Воспоминания туманились и смешивались с бессмыслицей снов.
Чудовищная, оголтелая жратва окружала меня по ночам! Мне мерещился ветер, пахнущий жиром и кровью. И песок был сыпуч и оранжев, как плов. И по сторонам, загораживая небо, вздымались груды теста, густые глыбы, вязкие оползни, дымящиеся, пропеченные солнцем хребты.
Передо мною словно бы прокручивалась бесконечная кинолента, странная, идущая на грани реальности и бреда.
7
«Можете спать спокойно"
На исходе восьмых суток меня навестил старший оперуполномоченный капитан Киреев.
Это был тот самый капитан, на которого ссылался Гусь во время недавнего разговора с коридорным, тот «опер», о коем упоминалось в записке!
По существу, это был главный мой недруг - идейная опора сучни, один из вдохновителей начавшегося кровопролития.
Я сообразил все это сразу, едва лишь он, переступив порог камеры, назвал себя. И приподнялся тотчас же, с трудом преодолевая болезненную одурь, головокружение, поволоку сна.
Бред кончился. Наступила реальность. Капитан сказал доверительно:
— Ваше заявление мы прочли.
— Долго читали, - проговорил я медленно, как на морозе, шевеля занемевшим, запекшимся ртом.
— Ну-у, так уж вышло, - он пожал плечами. - Были другие дела - поважней.
Он был строен, этот капитан, рыжеволос и свеж лицом. Это меня, признаться, удивило. Почему-то я воображал его иным - седым, в порочных старческих морщинах.
«Новое поколение, - подумал я, - бериевское племя!
Эсесовцы. Эти хуже всего! Пощады ждать от них не приходится. Фашизм всегда (и, конечно же, неслучайно!) опирается на таких вот - бойких, спортивных, молодых».
— Да, - повторил он, - были другие дела… Но вернемся к вашему заявлению. Кстати, зачем вам понадобилось расписываться кровью? Это ведь, согласитесь, дешевка, - он поморщился. - Дурная мелодрама… Откуда вы ее, эту кровь, насосали?
— Я не насасывал, - возразил я. - У меня кровохарканье. Возможно, даже открытая форма туберкулеза.
Капитан приблизился ко мне, склонился, поигрывая бровью:
— А может, открытая форма страха? Давайте-ка начистоту…
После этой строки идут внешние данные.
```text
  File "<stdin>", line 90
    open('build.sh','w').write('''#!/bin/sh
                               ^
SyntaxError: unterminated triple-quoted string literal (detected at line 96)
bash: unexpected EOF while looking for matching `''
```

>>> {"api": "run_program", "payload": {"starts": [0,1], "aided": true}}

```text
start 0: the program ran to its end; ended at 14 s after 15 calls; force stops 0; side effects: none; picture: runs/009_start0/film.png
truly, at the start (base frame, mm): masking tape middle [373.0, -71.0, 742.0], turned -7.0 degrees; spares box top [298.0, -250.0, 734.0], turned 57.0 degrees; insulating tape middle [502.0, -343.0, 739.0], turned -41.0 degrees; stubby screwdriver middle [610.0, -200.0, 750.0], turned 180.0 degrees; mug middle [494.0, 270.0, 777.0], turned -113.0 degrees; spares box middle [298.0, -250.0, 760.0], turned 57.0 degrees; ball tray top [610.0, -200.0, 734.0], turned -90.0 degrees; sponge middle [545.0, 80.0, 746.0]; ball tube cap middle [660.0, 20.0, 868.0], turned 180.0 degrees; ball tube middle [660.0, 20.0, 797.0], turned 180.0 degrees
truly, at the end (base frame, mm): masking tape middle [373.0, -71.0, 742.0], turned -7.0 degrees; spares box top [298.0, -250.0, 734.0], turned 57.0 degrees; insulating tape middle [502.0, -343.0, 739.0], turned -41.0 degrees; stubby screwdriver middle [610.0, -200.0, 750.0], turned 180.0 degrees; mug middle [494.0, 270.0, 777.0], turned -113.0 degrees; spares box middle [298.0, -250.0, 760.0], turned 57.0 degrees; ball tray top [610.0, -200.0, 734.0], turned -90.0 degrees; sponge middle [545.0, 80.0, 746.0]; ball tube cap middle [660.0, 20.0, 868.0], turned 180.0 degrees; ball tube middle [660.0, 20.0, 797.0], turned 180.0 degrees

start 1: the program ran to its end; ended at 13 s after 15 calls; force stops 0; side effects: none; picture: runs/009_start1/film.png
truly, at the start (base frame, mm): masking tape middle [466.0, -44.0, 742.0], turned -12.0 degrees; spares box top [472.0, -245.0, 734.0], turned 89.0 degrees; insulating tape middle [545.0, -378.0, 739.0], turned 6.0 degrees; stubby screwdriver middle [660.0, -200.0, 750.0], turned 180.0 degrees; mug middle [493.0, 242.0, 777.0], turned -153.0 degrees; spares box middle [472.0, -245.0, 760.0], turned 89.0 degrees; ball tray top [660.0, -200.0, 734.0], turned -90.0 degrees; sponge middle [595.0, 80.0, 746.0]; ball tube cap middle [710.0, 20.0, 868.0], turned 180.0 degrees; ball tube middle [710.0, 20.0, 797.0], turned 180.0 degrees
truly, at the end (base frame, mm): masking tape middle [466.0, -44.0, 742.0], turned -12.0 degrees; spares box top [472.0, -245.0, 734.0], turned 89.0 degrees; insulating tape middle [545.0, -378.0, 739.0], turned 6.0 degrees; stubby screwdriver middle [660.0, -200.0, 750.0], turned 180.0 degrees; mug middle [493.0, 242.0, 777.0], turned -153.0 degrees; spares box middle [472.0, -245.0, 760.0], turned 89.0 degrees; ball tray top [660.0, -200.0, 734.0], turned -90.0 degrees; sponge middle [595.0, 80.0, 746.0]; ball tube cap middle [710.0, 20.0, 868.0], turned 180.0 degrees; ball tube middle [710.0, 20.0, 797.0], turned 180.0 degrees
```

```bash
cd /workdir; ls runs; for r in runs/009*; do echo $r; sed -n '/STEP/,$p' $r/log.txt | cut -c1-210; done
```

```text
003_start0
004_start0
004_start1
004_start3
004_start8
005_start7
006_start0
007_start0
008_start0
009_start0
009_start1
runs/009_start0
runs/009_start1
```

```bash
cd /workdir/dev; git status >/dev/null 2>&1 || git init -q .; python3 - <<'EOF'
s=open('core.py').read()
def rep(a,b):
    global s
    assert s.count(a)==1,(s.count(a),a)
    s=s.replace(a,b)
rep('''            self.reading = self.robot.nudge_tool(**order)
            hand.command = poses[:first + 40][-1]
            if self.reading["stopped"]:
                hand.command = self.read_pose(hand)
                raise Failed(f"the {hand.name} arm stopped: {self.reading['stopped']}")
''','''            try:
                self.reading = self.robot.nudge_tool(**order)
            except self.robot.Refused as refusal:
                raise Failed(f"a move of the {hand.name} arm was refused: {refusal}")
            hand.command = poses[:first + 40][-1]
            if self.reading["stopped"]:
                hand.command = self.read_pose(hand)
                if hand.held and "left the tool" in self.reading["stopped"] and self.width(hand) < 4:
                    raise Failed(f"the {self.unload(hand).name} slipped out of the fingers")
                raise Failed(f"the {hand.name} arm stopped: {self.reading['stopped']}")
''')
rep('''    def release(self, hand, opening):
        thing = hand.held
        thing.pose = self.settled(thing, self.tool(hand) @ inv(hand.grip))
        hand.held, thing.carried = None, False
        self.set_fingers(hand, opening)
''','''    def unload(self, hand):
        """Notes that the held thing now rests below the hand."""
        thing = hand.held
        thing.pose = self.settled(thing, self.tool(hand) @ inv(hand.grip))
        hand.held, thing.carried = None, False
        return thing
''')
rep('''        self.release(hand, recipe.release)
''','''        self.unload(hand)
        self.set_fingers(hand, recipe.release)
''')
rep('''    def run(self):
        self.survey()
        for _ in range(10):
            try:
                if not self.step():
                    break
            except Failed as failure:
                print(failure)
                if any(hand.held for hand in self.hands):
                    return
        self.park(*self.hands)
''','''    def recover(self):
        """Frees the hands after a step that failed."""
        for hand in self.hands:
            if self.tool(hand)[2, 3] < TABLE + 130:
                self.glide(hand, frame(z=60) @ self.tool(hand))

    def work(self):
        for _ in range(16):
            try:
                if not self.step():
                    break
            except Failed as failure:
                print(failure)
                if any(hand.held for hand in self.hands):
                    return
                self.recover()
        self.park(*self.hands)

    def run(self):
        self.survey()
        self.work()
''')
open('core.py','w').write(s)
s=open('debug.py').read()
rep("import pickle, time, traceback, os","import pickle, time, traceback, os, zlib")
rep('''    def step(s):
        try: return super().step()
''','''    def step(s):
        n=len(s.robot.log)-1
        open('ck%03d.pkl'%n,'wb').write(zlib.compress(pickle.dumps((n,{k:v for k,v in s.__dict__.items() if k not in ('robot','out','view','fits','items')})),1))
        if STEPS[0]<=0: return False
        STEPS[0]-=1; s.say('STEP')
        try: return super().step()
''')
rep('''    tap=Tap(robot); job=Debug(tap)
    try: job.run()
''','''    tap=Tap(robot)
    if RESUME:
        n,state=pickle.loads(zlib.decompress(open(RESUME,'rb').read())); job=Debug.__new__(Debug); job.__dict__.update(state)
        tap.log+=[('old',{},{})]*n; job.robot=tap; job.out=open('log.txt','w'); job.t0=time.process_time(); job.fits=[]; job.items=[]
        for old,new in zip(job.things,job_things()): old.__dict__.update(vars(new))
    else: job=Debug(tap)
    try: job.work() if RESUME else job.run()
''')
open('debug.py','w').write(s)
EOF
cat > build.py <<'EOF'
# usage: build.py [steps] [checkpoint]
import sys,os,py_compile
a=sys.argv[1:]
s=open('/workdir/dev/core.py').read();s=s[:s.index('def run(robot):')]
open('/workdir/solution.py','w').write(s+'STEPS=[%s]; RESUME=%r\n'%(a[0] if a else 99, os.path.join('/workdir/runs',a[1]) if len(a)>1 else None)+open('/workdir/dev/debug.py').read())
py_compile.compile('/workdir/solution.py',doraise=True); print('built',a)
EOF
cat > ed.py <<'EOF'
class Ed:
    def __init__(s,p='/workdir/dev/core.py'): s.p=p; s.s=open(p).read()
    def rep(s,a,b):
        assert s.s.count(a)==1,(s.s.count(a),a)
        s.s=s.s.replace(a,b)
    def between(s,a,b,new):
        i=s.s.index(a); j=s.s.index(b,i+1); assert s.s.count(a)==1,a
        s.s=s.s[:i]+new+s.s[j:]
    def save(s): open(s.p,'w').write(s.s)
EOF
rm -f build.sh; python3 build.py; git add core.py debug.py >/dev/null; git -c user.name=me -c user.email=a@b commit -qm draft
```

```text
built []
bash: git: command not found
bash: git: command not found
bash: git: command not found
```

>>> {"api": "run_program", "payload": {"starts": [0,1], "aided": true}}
— Но прежде, - сказал я, - закурим, а?
— Пожалуйста, пожалуйста!
Он раскрыл портсигар, протянул его широким жестом, предусмотрительно щелкнул зажигалкой. И потом, дав мне насладиться папиросой, сказал:
— Так вот, если уж начистоту. Вы рветесь в больницу из-за Гуся, не правда ли? Боитесь, что он выполнит угрозу, явится, будет вас гнуть…
«Гнуть» - вот как это у вас здесь называется, - подумал я, глядя в близкое его, холеное, хорошо упитанное лицо." - Уже успели, подлецы, свою терминологию создать».
— Признайтесь, - продолжал напирать капитан, - все ведь по этой причине?
— Причин много, - ответил я уклончиво, - Вы же читали заявление, знаете. Я болен…
— Знаю, - нетерпеливо перебил он меня, - да, да. Но я - о главном!
— Ну, допустим. И что же?
— А то, что бояться вам теперь нечего. Гусь ушел. Уже три дня, как ушел.
— Что-о, - изумился я. - Куда?
— На этап.
— Куда?
— Ишь, как вы оживились, - пробормотал, посмеиваясь, капитан, - даже щеки порозовели.